Deux touristes sont morts du COVID-19 dans les hôpitaux de Srinagar au cours des 10 derniers jours. Tous deux avaient été testés négatifs à leur arrivée à l’aéroport de Srinagar, où chaque voyageur entrant est testé à l’aide du test rapide d’antigène (RAT), qui n’est pas aussi précis que la méthode de réaction en chaîne par transcription inverse-polymérase (RTPCR).
Plusieurs autres touristes infectés suivent un traitement dans deux hôpitaux. Pendant ce temps, les voyageurs entrant au Cachemire par la route ne sont pas testés. Un haut responsable de la santé chargé des mesures anti-COVID 19 a déclaré à l’Agence Anadolu (AA) sous couvert d’anonymat que, faute de verrouillage, les touristes et les voyageurs autochtones continueront de venir et de quitter le Cachemire. Mais, a-t-il dit, le gouvernement doit rationaliser les tests.
«Plutôt que de les tester à l’aéroport, les touristes devraient se faire tester dans leur pays d’origine avant d’atterrir ici. Cela leur évitera des tracas car leurs projets de voyage seraient complètement gâtés si on leur demandait de se mettre en quarantaine après avoir atterri ici et avoir été testés positifs», a-t-il ajouté. il a dit.
Selon les données consultées par AA, pas moins de 900 voyageurs au Cachemire, y compris des touristes, ont été testés positifs en mars.
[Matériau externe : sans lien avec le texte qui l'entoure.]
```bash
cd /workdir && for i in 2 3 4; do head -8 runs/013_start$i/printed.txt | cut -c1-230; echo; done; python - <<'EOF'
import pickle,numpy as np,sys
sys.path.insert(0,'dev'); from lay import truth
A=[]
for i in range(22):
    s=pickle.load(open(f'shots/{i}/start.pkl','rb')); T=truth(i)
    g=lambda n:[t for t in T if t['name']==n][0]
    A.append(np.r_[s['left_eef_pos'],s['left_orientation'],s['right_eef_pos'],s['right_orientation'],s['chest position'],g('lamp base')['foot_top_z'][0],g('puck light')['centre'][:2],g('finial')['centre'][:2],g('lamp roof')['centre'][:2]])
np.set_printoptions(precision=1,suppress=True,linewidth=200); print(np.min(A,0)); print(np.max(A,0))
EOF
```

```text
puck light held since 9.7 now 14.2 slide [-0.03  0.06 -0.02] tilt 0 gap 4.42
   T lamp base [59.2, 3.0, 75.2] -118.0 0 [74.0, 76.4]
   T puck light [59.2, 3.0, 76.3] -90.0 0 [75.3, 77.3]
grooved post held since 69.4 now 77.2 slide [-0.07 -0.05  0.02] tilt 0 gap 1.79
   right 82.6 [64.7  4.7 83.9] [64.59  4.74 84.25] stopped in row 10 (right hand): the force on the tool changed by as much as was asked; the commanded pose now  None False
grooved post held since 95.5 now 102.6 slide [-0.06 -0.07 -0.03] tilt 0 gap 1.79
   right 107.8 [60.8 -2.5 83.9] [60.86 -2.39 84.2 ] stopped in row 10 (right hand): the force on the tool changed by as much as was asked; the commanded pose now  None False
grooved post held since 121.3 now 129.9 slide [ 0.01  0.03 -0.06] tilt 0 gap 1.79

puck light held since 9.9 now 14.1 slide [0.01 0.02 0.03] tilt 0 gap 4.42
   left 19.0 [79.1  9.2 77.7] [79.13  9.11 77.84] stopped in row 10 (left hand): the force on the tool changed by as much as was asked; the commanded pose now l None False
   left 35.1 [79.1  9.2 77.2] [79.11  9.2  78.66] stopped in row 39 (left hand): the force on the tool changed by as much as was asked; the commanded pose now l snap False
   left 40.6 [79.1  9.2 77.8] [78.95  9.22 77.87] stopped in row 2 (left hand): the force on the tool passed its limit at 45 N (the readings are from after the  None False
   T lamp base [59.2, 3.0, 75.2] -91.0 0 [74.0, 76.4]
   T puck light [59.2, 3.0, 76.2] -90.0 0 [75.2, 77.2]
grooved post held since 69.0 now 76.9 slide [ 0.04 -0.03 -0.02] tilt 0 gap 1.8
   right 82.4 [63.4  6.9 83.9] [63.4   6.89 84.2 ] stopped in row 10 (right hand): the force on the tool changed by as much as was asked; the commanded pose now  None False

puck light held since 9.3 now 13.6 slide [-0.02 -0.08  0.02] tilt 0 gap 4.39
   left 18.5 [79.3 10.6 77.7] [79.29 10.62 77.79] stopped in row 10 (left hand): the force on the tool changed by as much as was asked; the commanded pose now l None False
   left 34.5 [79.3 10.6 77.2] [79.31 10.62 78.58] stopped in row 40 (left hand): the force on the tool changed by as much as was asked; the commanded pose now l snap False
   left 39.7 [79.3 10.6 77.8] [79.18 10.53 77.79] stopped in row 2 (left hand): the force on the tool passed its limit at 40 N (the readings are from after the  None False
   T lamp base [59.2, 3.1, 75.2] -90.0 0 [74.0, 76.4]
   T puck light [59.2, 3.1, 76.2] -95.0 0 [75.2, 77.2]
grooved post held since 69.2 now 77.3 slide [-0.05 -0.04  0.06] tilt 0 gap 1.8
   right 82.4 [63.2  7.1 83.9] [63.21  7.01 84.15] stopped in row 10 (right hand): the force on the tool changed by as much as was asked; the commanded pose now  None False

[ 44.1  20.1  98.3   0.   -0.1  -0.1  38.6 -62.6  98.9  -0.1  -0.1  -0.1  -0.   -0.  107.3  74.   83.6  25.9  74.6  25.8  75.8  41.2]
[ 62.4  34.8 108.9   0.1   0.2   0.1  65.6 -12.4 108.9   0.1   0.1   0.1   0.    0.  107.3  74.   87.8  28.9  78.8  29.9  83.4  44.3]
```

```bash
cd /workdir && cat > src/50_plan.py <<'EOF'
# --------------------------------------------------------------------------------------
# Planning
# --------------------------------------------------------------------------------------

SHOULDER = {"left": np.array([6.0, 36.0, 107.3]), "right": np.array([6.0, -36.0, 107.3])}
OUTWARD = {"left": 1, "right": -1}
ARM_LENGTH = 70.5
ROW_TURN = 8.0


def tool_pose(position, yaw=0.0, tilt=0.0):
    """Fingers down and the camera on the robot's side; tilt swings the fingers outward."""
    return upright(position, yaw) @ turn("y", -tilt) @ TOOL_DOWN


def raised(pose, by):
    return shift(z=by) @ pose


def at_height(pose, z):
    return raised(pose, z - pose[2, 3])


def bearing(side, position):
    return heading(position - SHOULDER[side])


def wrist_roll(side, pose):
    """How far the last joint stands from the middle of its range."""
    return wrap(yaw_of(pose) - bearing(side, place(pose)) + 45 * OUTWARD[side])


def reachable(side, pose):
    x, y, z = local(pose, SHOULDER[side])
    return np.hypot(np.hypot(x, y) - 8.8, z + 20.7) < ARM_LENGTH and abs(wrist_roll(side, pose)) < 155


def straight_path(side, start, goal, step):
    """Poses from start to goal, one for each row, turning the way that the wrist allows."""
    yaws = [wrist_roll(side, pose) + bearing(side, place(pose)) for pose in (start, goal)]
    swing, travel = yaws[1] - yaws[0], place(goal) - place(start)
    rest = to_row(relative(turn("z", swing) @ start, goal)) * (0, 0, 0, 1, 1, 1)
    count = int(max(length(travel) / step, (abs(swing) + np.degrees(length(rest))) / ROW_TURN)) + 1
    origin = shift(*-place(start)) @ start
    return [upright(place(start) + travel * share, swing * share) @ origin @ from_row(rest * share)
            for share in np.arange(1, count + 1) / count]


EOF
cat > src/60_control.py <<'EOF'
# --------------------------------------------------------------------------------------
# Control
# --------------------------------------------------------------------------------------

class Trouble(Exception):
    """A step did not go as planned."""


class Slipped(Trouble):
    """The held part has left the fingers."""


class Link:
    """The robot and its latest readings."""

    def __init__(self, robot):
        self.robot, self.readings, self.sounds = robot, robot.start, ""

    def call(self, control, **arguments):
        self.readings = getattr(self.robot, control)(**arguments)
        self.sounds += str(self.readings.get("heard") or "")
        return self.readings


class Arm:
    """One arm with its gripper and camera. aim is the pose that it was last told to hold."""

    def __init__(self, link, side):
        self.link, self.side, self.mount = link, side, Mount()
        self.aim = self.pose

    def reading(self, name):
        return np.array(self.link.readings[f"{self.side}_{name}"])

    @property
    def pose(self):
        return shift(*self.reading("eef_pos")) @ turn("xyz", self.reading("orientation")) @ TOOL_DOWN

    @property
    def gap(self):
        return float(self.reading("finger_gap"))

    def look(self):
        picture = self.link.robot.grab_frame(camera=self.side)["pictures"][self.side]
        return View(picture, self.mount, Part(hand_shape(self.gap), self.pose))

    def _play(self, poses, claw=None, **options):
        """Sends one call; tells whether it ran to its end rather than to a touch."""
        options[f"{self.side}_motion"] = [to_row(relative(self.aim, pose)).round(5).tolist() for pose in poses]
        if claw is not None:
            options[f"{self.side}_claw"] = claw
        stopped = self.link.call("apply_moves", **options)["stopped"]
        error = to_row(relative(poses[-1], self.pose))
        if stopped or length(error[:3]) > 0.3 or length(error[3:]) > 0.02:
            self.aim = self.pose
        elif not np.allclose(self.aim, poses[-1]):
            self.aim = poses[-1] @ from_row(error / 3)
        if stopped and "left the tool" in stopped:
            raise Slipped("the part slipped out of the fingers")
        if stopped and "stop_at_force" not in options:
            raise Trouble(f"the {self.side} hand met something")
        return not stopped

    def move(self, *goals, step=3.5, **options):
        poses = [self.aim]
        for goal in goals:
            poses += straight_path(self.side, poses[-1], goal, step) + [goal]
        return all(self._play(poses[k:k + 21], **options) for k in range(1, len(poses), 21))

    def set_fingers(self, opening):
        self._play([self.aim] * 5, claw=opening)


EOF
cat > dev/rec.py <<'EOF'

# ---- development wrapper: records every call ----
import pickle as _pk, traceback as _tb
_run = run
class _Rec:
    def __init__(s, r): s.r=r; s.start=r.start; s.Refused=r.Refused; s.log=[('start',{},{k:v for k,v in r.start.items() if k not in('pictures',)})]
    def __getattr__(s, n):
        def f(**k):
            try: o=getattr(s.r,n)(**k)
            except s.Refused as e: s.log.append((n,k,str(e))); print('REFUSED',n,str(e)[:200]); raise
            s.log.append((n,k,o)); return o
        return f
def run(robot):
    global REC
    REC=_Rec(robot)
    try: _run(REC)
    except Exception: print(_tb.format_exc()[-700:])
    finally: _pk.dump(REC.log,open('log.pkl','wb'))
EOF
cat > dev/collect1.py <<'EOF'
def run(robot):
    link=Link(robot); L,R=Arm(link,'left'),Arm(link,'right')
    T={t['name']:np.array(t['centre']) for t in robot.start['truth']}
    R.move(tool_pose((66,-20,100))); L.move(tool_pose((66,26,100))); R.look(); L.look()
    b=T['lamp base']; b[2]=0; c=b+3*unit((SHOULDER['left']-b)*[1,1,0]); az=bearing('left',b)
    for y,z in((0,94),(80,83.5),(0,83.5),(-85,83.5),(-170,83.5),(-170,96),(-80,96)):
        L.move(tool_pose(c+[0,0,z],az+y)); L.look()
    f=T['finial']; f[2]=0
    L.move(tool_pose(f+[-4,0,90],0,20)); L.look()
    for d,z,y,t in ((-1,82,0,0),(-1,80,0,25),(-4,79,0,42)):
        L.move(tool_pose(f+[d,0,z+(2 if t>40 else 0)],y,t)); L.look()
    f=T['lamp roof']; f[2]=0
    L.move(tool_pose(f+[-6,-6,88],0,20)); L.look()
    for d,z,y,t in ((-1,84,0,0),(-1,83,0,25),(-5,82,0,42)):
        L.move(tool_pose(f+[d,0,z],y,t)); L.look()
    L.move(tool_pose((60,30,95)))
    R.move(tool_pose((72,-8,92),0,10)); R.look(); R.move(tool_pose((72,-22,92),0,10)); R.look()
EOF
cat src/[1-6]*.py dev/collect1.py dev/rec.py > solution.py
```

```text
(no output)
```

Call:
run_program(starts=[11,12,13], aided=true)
Afaq Sayeed, membre du SRO Batamaloo, une organisation caritative basée à Srinagar, a déclaré que le flux non réglementé de touristes « était une catastrophe » à un moment où la région connaît une nouvelle vague d’infections. L’organisme de bienfaisance fournit de l’oxygène, des ambulances et d’autres aides médicales à Patients COVID-19.
« Notre approvisionnement en équipement d’oxygène s’épuise rapidement. Compte tenu de la fréquence des appels de détresse que nous recevons, je pense que nous sommes confrontés à une phase encore plus intense que la première », a-t-il déclaré. « Les établissements de santé seront bientôt surchargés. Dans une telle situation, le tourisme n’aiderait pas. Au moins, le gouvernement devrait s’assurer que les touristes ont des certificats RTPCR négatifs lorsqu’ils viennent ici. »
Le Cachemire, qui est détenu par l’Inde et le Pakistan en partie et revendiqué par les deux dans son intégralité, a enregistré plus de 134 000 cas de COVID-19, dont 2 018 décès liés. Depuis leur partitionnement en 1947, les deux pays d’Asie du Sud ont mené trois guerres, dont deux au Cachemire.
Certains groupes cachemiris se sont battus contre la domination indienne pour l’indépendance ou l’unification avec le Pakistan voisin. Selon plusieurs organisations de défense des droits humains, des milliers de personnes ont été tuées et torturées dans le conflit qui a éclaté en 1989.